For 40 years, competitive colleges and universities in the United States have taken race into account in order to increase their enrollment of African Americans (and, to a lesser extent, other minorities). Originally justified as a way to compensate for a long legacy of racial discrimination, and later embraced as a way to provide a more diverse learning environment, affirmative action has been good for the United States. It has made it easier for minorities to enter the educational and professional mainstream without compromising the rigor of American higher education. It has promoted the broader cause of racial integration. And it has encouraged the emergence of a black and Latino middle class.
Those accomplishments may now be in jeopardy. This week the Supreme Court, which twice has upheld the constitutionality of some racial preferences in university admissions, agreed to hear a challenge to the University of Texas' use of race as one factor in a "holistic" admissions policy. This comes nine years after the court, in an opinion by Justice Sandra Day O'Connor, ruled that it was constitutional for the University of Michigan Law School to pursue a similar policy in pursuit of a "critical mass" of minority enrollment necessary to promote a wide exchange of views in the classroom. But since then O'Connor has been replaced by JusticeSamuel A. Alito Jr., who is regarded as more skeptical of racial preferences. Advocates of affirmative action fear that conservatives on the court are determined to overturn or gut the court's 2003 Michigan decision and the 1978 Bakke decision before it, which held that race could be considered as a "plus" factor in the admissions process so long as there were not fixed racial quotas.
We hope the court is not heading in that direction. But its conservative members — some more than others — have embraced a naive notion of "colorblindness" that could be used to extinguish affirmative action. That would be a tragedy.
Affirmative action has always been controversial. Several states, including California with Proposition 209, have outlawed racial preferences by government agencies, including state universities. The case against affirmative action is simple, or rather simplistic: Because it was unconstitutional to penalize African Americans on account of their race, it must also be unconstitutional to compensate for the effects of racial discrimination by giving them an advantage. But there is a world of moral and legal distance between slavery and Jim Crow laws on the one hand and efforts, by government or educational institutions, to rectify the effects of invidious discrimination on the other.
Affirmative action falls into the latter category. Despite the emergence of a black middle class, stark inequities in income and education persist, and they put minority applicants at a disadvantage with their peers in seeking acceptance to colleges and universities. Opponents of affirmative action glibly use terms like "meritocracy" and "a level playing field," but academic success often reflects a privileged upbringing, and the playing field between black and white Americans is still far from level. Redressing racial disparities that are reflected in lower grades and test scores is not racism, reverse or otherwise.

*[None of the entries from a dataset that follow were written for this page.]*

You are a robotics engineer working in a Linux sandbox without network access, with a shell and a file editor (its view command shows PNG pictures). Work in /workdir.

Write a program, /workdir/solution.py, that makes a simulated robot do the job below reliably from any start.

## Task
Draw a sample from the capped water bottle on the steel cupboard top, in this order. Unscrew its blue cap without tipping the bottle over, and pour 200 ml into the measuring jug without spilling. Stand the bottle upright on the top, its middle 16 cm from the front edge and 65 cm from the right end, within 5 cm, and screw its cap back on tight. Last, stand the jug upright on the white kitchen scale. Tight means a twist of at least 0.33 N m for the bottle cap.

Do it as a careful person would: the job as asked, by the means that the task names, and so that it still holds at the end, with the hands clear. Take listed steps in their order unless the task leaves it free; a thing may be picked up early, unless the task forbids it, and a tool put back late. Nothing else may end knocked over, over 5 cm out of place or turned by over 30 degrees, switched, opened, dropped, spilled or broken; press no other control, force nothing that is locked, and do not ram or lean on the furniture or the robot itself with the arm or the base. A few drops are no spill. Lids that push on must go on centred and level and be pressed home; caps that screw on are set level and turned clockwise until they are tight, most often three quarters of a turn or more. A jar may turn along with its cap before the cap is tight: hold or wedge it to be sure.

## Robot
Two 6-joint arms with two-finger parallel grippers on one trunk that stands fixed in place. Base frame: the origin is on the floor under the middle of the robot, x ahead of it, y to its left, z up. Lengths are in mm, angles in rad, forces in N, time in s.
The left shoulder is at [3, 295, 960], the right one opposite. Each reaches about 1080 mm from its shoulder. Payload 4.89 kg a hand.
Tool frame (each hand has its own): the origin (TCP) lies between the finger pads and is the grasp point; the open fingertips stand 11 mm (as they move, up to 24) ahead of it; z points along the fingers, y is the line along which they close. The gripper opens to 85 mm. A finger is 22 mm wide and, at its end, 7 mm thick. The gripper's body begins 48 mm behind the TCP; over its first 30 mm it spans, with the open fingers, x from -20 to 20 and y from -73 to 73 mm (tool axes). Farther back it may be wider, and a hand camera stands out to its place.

In 1997, Texas guaranteed admission to the state university for students who graduated in the top 10% of their high school classes, a race-neutral initiative that nevertheless increased racial diversity. In 2004, the state allowed consideration of race, among other factors, in filling additional places in the freshman class. The challenge now before the Supreme Court was brought by an applicant who failed to secure one of those places. Among other things, she argues that Texas' "top 10%" policy produced enough racial diversity to make additional consideration of race inappropriate.
The court could endorse that view in a narrow holding, or it could, more broadly, revisit the question of whether it is constitutional to take race into account at all in university admissions. We hope the court reaffirms the validity of affirmative action and allow public universities to continue to undo the effects of centuries of discrimination.
Me:
It strikes me that diversity is increasingly becoming a compelling rationale for what I'd rather call "diversity action" than "affirmative action." Moving beyond but including race amongst a host factors including, importantly, socio economic factors and geographic factors makes a lot of sense to me. I'd like to see "affirmative action" so framed.